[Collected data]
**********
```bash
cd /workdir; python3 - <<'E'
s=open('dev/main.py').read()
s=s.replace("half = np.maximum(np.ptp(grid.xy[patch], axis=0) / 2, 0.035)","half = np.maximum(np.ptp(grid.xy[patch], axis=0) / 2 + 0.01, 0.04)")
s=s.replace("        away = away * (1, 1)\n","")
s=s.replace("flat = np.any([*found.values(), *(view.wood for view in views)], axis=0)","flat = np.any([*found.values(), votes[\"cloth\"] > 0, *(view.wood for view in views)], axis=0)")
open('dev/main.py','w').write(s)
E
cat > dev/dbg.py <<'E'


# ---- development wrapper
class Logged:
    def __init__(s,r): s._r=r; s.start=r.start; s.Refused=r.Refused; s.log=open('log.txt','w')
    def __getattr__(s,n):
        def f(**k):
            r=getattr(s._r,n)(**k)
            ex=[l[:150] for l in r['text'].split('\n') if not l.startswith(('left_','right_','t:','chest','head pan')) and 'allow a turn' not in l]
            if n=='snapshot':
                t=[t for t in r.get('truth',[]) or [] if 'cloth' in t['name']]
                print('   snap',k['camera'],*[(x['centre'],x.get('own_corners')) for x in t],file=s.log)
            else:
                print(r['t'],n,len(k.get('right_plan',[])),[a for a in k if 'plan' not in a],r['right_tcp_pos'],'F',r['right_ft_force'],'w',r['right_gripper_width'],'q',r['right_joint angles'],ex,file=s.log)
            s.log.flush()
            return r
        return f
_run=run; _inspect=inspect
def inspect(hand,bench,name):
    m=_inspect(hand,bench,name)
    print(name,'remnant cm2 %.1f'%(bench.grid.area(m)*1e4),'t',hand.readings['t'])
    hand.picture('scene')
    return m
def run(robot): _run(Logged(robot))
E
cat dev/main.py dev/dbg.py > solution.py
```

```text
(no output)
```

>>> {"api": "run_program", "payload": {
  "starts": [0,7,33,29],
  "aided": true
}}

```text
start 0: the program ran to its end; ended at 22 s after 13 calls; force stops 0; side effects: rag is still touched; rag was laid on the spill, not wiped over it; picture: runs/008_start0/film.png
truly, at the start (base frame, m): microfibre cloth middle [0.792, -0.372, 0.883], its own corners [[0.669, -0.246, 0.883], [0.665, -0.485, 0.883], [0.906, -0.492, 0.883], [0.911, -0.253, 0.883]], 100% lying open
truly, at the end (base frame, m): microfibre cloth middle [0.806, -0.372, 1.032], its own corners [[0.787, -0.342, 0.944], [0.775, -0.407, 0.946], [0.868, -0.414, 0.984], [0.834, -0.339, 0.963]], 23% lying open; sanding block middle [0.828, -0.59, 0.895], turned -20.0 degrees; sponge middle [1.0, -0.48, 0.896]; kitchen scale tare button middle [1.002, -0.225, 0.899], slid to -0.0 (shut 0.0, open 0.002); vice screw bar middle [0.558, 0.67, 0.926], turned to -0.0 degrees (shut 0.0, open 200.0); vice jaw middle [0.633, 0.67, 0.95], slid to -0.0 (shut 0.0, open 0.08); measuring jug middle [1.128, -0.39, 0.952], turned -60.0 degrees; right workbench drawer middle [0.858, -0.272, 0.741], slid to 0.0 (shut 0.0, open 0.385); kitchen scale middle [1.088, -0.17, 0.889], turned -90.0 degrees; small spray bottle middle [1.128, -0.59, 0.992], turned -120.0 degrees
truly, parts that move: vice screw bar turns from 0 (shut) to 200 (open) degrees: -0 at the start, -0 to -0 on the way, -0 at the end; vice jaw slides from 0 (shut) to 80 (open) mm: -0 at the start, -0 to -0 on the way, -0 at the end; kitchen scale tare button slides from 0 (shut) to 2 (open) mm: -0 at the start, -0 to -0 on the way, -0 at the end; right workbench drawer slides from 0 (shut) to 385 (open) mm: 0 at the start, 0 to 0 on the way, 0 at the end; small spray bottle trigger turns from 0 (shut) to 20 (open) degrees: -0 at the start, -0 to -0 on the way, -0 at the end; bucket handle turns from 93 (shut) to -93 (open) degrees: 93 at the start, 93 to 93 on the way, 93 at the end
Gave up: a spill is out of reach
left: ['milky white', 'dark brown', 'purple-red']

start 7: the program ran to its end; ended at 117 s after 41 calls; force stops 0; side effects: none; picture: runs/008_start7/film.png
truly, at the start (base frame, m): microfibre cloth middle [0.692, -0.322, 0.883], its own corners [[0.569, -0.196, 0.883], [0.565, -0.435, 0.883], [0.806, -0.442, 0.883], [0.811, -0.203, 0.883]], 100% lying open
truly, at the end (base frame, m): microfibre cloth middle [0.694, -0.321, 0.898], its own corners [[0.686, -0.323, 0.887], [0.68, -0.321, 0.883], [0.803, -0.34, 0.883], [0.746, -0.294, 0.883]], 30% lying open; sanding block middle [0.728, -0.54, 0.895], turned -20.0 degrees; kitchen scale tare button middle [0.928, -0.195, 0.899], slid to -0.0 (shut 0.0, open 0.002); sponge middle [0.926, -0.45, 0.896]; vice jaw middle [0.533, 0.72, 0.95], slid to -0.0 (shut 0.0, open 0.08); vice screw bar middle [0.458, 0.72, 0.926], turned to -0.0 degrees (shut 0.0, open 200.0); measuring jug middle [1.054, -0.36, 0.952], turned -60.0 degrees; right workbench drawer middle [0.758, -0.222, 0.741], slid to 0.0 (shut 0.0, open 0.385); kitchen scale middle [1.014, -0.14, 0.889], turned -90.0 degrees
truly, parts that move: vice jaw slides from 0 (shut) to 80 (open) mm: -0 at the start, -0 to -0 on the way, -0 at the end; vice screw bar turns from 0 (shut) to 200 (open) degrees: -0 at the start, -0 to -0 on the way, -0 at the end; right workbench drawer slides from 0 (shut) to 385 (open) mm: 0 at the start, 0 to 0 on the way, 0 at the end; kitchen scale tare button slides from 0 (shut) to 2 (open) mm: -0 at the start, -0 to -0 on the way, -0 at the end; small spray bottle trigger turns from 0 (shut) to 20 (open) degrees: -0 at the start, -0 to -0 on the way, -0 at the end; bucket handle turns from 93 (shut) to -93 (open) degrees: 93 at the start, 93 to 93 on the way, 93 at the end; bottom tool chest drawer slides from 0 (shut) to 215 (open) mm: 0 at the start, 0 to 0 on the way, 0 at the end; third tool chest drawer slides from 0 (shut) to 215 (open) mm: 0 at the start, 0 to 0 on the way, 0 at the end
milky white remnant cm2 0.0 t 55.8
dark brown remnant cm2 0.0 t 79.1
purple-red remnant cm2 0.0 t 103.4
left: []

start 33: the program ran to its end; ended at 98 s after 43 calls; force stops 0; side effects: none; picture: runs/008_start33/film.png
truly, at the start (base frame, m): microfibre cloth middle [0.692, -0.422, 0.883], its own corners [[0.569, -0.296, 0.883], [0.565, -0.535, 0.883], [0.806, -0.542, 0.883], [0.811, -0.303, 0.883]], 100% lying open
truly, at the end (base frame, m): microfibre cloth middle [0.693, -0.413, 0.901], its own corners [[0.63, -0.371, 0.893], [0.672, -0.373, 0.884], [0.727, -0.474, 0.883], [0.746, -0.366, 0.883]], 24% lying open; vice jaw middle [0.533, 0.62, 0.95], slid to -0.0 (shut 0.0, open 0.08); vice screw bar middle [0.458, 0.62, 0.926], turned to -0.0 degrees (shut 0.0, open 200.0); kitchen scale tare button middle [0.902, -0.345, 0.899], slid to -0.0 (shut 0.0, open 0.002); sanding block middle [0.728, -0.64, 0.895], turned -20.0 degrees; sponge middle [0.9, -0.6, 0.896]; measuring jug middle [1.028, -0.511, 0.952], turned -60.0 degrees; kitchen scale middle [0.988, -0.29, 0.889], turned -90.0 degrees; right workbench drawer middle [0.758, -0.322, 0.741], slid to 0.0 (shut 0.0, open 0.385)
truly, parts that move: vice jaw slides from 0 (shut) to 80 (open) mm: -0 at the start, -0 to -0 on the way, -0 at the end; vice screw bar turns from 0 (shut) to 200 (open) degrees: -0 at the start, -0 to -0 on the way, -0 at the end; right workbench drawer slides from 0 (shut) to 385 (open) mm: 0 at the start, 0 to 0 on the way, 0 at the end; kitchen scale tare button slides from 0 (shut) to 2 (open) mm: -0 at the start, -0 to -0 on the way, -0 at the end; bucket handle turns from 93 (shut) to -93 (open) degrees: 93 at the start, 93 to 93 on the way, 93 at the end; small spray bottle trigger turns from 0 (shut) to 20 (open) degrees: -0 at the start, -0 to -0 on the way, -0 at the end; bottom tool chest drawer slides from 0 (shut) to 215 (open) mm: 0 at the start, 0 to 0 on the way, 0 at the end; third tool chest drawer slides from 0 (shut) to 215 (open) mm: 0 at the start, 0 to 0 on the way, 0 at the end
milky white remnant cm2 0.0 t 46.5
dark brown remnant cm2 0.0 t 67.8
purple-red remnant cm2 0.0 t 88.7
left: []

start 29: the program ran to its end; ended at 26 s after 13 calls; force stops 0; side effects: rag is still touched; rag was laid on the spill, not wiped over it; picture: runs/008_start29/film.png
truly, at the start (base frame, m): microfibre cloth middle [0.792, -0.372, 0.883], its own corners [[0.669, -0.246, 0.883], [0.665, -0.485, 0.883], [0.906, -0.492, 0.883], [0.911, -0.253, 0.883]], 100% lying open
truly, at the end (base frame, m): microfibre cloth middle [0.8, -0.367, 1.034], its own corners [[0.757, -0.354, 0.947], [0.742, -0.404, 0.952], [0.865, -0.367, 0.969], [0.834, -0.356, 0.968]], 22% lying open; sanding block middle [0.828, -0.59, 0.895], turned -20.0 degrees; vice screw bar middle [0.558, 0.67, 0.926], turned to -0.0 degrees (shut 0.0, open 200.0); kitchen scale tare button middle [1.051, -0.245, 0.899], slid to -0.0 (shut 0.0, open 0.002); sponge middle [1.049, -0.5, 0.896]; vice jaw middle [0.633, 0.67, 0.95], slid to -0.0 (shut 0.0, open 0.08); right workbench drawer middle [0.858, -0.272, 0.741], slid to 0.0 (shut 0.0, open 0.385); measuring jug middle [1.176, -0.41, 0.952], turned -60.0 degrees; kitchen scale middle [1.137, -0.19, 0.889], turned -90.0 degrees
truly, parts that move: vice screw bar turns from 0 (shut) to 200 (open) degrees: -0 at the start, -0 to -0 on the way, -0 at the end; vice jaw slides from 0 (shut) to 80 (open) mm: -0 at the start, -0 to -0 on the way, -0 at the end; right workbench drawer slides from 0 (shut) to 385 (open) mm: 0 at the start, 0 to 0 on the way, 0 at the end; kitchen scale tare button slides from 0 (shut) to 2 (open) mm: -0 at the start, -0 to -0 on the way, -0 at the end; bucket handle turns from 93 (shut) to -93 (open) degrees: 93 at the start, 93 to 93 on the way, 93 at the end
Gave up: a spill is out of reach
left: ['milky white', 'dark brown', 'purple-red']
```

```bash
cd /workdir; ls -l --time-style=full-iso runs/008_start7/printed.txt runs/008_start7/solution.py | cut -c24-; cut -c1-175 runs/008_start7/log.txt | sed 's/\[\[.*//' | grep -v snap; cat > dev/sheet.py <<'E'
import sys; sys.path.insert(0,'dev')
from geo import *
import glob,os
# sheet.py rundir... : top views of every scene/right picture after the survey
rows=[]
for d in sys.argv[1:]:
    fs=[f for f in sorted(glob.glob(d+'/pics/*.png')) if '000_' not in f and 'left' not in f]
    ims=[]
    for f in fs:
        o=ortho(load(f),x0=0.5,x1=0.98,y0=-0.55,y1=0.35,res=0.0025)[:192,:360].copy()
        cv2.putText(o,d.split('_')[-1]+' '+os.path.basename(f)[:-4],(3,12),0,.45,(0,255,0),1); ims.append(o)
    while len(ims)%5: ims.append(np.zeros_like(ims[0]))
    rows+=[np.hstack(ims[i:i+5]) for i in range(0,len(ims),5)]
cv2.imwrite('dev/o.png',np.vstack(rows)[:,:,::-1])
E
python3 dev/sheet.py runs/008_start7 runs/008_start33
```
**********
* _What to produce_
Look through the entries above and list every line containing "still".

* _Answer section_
start 0: the program ran to its end; ended at 22 s after 13 calls; force stops 0; side effects: rag is still touched; rag was laid on the spill, not wiped over it; picture: runs/008_start0/film.png
start 29: the program ran to its end; ended at 26 s after 13 calls; force stops 0; side effects: rag is still touched; rag was laid on the spill, not wiped over it; picture: runs/008_start29/film.png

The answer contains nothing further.